How your body image is actually affecting your health — and might even be threatening your life
Logically, most of us know that we should all appreciate our bodies and love them as much as we can. Emotionally, however, that’s often very hard (if not impossible) to do. And it turns out our inability to get onboard with our body in a real way is hurting more than just our self esteem and ability to confidently post selfies. A new study found that our body image affects our health, especially when it comes to getting tested for certain, sometimes fatal, conditions. A study done by Professor Viren Swami of Anglia Ruskin University and Professor Adrian Furnham of University College London, published in the journal Body Image, surveyed almost 400 women about how they feel about their breasts and how often they do self breast exams.
Self breast exams, for example, are one of the best ways to detect breast cancer. If you do them regularly, you might spot a lump or something weird sooner and go to your doctor to get it checked out. In fact, about 40 percent of breast cancers are diagnosed because a woman had a concern and went to her doctor, according to Johns Hopkins University. So it’s important to know how to help women do more of them, which is what these researchers set out to do.

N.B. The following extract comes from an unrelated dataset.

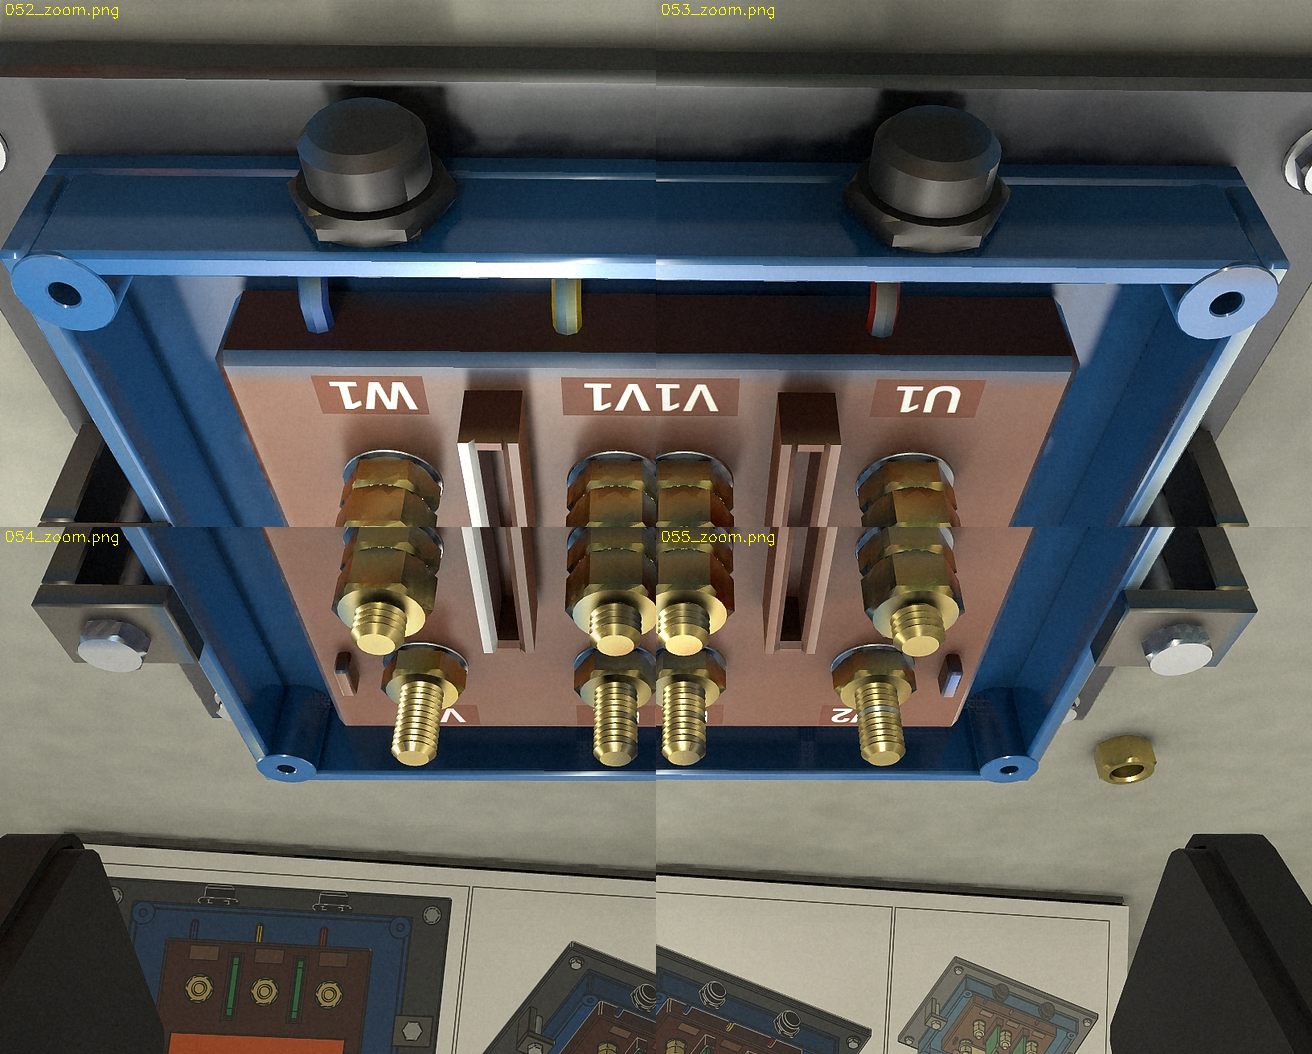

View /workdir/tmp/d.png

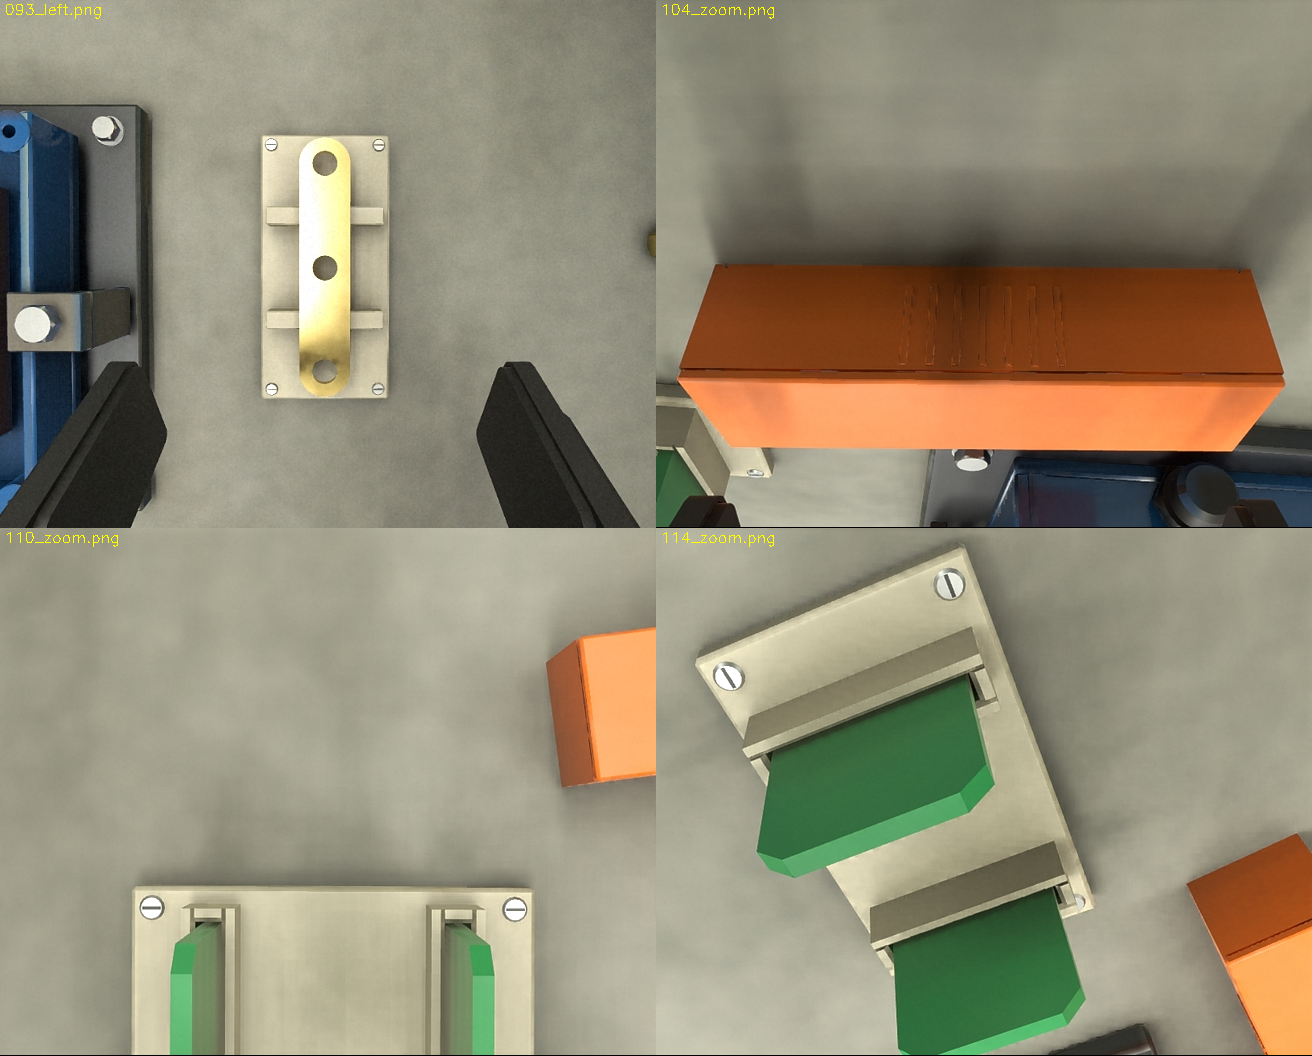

The results of the study are disheartening and clearly seem to reflect the larger issues at play when we socialize women to hate their bodies, or at least feel some level of “dissatisfaction” with their breasts, as the majority of the study participants did. According to a press release accompanying the study in Eureka Alert, 31 percent of women wanted smaller breasts and 44 percent wanted larger ones. Almost a third of women admitted to never or rarely doing a breast exam by themselves.
Swami said in the same release, “Our findings suggest that greater breast size dissatisfaction is significantly associated with less frequent breast self-examination, lower confidence in detecting breast change, and greater delay in seeing a doctor following breast change.”
Over half of the women said that they would see a doctor right away if they felt anything off, but that would require actually doing a self-exam. About one woman in 10 admitted that she might delay seeing a doctor. Swami added:
"For women who are dissatisfied with their breast size, having to inspect their breasts may be experienced as a threat to their body image and so they may engage in avoidance behaviors. Breast size dissatisfaction may also activate negative self-conscious emotions, such as shame and embarrassment, that results in avoiding breast self-examination."
It’s easy to see how that could be the case, especially if you’re a procrastinator or get a little anxious about health-related issues. We tend to avoid doing things we’re scared of, which might include going to see a doctor or even just touching parts of our bodies that we don’t love. Telling women to “love their bodies” is not such a simple solution either (because we don’t have to love anything we don’t want to), though Swami thinks it’s a place to start.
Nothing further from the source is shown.